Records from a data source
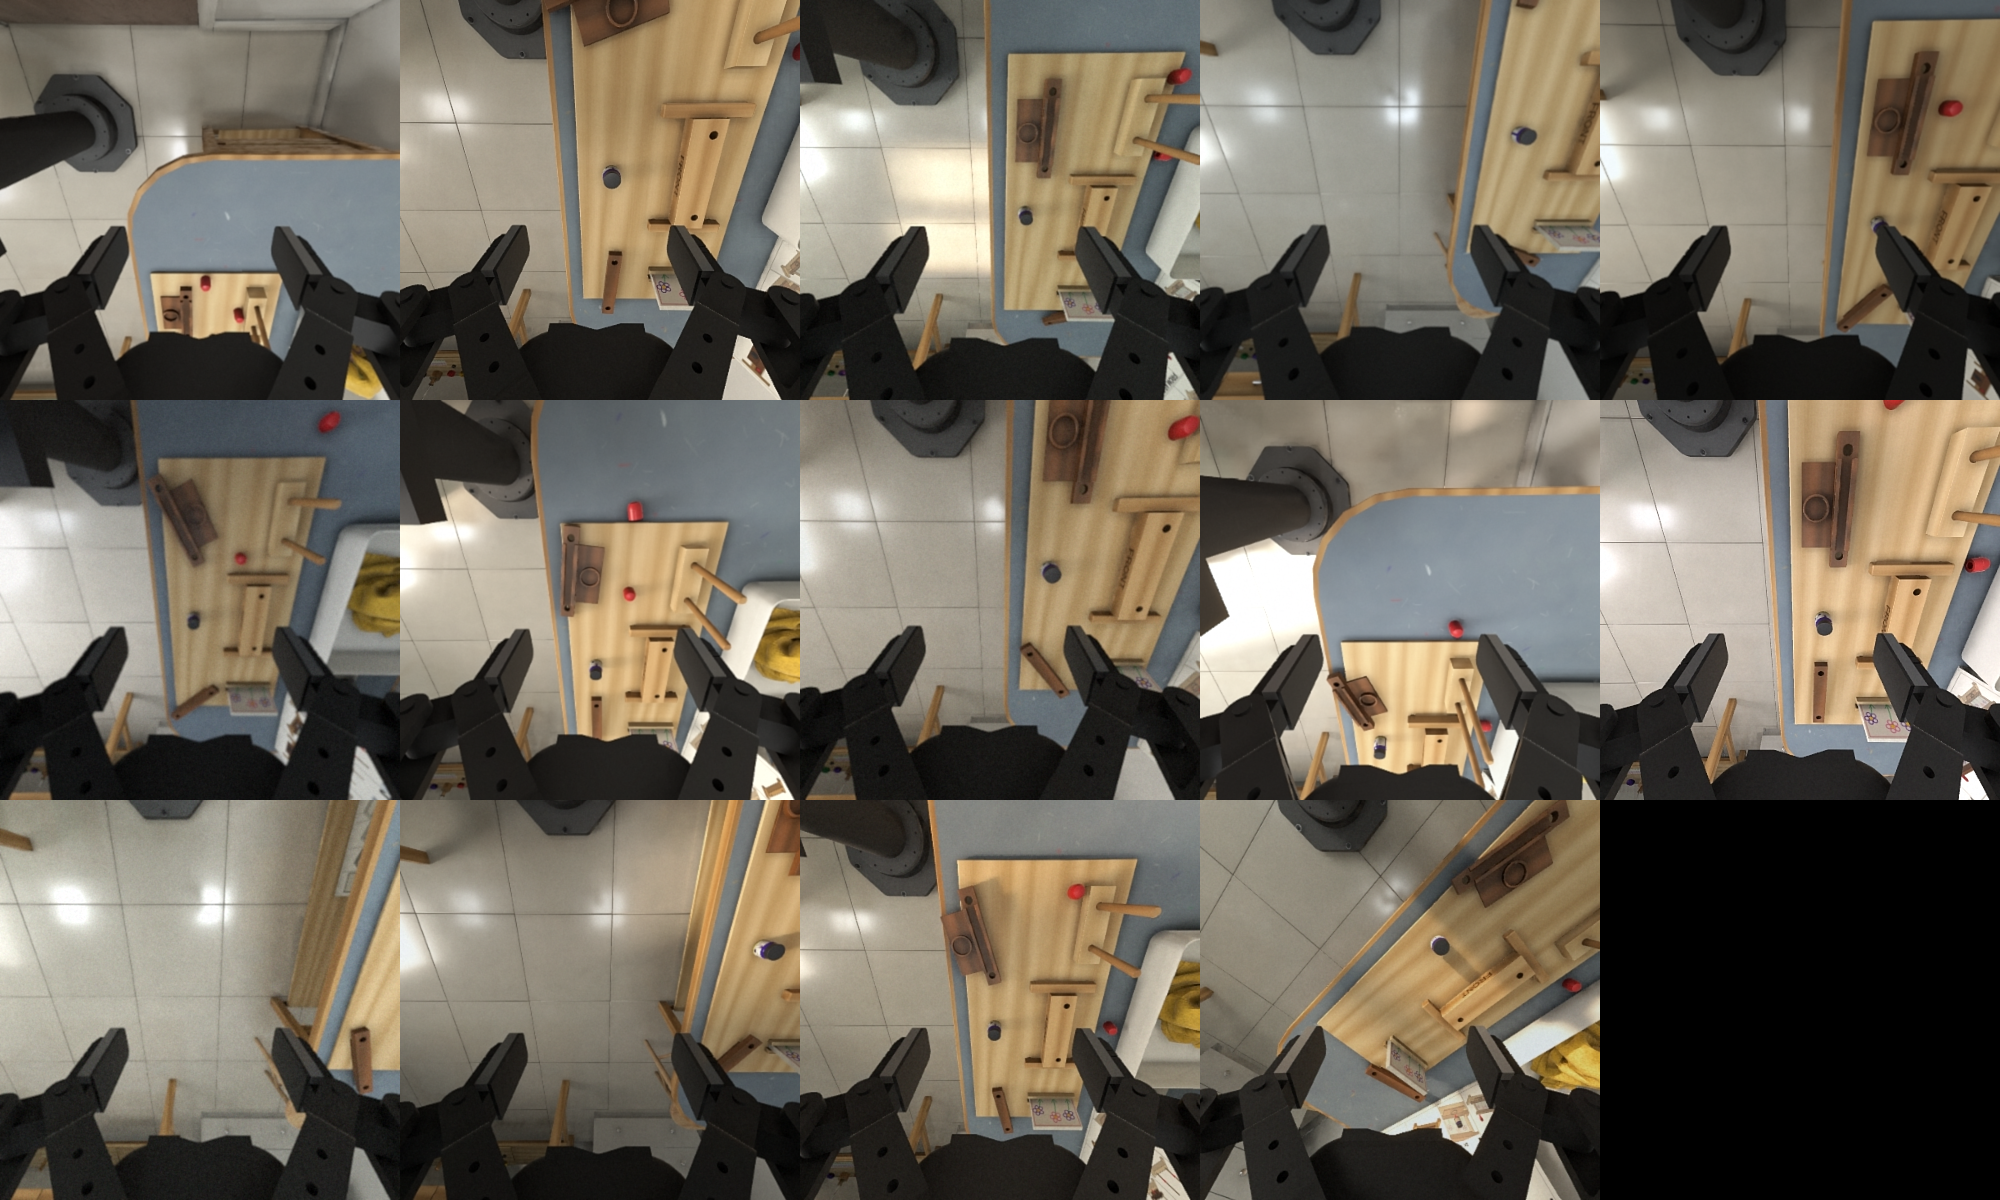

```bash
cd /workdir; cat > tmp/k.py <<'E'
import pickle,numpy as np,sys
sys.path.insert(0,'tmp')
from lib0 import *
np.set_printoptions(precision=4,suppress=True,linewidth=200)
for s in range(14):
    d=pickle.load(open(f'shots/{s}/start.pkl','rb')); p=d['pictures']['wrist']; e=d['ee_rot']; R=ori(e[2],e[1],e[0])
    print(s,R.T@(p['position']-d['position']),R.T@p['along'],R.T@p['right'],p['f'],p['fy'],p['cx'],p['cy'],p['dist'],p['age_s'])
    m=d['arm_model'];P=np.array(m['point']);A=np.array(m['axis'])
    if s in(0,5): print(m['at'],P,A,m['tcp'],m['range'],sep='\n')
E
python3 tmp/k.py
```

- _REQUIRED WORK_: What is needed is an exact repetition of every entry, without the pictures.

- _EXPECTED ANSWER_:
```bash
cd /workdir; cat > tmp/k.py <<'E'
import pickle,numpy as np,sys
sys.path.insert(0,'tmp')
from lib0 import *
np.set_printoptions(precision=4,suppress=True,linewidth=200)
for s in range(14):
    d=pickle.load(open(f'shots/{s}/start.pkl','rb')); p=d['pictures']['wrist']; e=d['ee_rot']; R=ori(e[2],e[1],e[0])
    print(s,R.T@(p['position']-d['position']),R.T@p['along'],R.T@p['right'],p['f'],p['fy'],p['cx'],p['cy'],p['dist'],p['age_s'])
    m=d['arm_model'];P=np.array(m['point']);A=np.array(m['axis'])
    if s in(0,5): print(m['at'],P,A,m['tcp'],m['range'],sep='\n')
E
python3 tmp/k.py
```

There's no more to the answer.